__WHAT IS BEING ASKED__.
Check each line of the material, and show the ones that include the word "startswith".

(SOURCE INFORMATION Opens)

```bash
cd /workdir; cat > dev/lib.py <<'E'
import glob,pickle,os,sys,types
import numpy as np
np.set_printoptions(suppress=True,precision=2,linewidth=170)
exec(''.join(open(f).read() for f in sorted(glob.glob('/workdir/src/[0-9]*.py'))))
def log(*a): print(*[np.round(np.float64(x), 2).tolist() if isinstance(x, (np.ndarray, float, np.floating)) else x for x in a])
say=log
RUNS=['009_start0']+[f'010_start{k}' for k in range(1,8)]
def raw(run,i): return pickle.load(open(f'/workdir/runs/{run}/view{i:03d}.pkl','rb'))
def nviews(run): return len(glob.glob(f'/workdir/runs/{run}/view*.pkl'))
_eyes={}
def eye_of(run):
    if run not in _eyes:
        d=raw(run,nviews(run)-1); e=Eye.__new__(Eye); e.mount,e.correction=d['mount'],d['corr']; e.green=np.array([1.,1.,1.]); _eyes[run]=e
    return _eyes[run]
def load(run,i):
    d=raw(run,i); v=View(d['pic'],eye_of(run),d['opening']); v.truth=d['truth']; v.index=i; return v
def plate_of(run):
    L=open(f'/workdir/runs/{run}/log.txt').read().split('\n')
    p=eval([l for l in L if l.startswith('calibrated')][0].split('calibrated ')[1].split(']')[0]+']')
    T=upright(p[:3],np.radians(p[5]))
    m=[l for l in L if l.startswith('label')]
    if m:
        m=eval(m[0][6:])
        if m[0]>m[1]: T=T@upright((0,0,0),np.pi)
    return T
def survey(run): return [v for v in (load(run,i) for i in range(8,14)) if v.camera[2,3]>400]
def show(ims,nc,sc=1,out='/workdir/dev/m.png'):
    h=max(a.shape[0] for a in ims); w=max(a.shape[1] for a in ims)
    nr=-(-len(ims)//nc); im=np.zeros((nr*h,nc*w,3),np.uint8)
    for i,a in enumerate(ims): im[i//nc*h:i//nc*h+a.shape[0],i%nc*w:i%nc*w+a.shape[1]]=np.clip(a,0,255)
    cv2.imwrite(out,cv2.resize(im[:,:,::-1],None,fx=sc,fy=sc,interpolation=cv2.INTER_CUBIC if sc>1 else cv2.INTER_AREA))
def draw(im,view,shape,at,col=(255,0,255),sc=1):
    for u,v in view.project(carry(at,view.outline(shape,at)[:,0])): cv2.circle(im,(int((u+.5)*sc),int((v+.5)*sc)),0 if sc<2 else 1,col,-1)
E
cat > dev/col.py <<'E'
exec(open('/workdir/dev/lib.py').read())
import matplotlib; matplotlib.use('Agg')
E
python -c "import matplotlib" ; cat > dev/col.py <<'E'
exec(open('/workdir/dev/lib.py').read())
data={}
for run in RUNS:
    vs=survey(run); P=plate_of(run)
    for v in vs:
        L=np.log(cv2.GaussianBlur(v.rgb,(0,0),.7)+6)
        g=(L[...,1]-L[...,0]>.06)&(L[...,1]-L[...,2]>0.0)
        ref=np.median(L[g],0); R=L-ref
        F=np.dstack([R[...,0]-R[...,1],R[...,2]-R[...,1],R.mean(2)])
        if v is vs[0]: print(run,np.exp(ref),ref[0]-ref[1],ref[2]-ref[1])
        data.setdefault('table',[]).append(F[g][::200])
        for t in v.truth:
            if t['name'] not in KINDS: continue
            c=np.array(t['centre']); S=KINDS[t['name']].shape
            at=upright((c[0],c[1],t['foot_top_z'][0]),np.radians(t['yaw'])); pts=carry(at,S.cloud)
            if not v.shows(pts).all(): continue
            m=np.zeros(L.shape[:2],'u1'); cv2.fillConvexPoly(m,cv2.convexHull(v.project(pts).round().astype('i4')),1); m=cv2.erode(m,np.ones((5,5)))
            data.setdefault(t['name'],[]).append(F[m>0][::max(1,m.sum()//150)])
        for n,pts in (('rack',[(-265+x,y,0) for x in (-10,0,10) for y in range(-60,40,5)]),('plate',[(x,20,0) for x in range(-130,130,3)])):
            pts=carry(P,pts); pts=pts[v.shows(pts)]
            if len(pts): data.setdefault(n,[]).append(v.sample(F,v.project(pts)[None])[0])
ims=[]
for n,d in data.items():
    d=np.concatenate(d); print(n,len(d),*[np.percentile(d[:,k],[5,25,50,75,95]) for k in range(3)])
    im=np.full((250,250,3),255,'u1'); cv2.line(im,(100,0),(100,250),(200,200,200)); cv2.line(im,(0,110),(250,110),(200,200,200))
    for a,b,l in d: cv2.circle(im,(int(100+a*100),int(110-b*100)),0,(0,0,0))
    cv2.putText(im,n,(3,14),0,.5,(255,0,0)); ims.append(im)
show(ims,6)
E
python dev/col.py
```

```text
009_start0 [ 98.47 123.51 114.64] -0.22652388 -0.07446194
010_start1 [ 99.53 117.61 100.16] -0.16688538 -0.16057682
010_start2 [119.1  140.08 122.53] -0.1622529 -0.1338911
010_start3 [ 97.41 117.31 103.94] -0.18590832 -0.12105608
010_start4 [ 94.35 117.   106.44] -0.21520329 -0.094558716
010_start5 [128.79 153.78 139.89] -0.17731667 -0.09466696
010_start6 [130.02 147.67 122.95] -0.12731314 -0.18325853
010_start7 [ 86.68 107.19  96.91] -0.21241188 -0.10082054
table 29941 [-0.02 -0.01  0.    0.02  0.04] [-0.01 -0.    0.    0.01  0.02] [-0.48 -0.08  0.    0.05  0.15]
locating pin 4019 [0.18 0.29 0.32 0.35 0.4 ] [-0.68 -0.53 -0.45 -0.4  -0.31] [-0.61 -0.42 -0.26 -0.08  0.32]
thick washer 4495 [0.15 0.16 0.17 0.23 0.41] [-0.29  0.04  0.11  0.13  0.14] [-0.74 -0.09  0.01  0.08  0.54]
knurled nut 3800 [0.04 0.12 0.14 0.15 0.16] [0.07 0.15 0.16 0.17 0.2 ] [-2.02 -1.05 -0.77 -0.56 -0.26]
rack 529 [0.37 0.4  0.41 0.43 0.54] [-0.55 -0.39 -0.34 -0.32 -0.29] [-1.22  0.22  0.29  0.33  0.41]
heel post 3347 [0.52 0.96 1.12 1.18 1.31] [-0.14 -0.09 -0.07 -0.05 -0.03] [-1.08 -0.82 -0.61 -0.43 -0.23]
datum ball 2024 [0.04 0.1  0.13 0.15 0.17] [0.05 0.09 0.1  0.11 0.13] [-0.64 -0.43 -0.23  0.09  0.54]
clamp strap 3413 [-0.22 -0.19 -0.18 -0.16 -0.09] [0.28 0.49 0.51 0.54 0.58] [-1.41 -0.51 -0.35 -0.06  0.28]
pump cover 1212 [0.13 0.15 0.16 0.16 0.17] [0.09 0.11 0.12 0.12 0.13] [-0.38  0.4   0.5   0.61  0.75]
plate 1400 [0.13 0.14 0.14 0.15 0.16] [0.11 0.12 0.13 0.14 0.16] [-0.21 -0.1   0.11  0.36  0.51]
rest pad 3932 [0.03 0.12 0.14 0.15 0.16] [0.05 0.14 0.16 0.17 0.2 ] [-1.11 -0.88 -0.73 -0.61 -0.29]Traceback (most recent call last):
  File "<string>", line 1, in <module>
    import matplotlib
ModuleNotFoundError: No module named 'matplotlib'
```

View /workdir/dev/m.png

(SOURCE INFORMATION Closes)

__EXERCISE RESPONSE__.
    p=eval([l for l in L if l.startswith('calibrated')][0].split('calibrated ')[1].split(']')[0]+']')
    m=[l for l in L if l.startswith('label')]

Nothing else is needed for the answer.